Wave extension problem for the fractional Laplacian

TL;DR

This paper presents a novel interpretation of the fractional Laplacian as a Dirichlet-to-Neumann map via a degenerate wave equation, providing new solution representations and asymptotic analysis methods.

Contribution

It introduces a wave extension framework for the fractional Laplacian, connecting it to hyperbolic problems and oscillatory integral analysis, with alternative Bessel function methods.

Findings

Fractional Laplacian viewed as Dirichlet-to-Neumann map for a degenerate wave equation

Solution representations derived from Schrödinger group and oscillatory subordination

Asymptotic analysis identifies domains for initial data in extension problems

Abstract

We show that the fractional Laplacian can be viewed as a Dirichlet-to-Neumann map for a degenerate hyperbolic problem, namely, the wave equation with an additional diffusion term that blows up at time zero.
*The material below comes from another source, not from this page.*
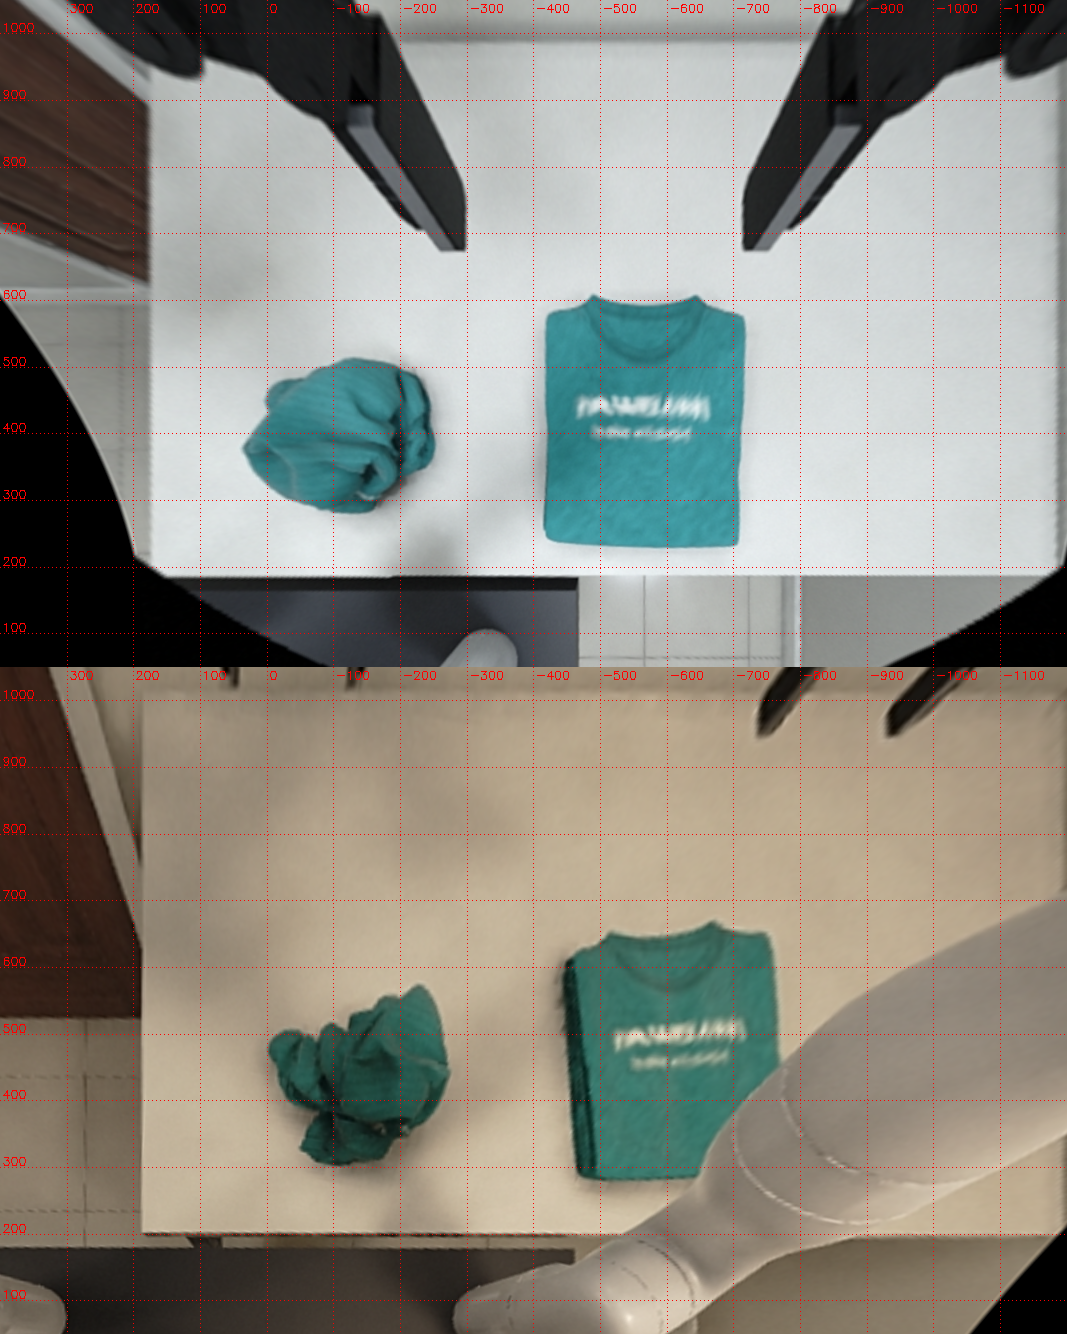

A solution to this wave extension problem is obtained from the Schr\"odinger group by means of an oscillatory subordination formula, which also allows us to find kernel representations for such solutions. Asymptotics of related oscillatory integrals are analysed in order to determine the correct domains for initial data in the general extension problem involving non-negative self-adjoint operators. An alternative approach using Bessel functions is also described.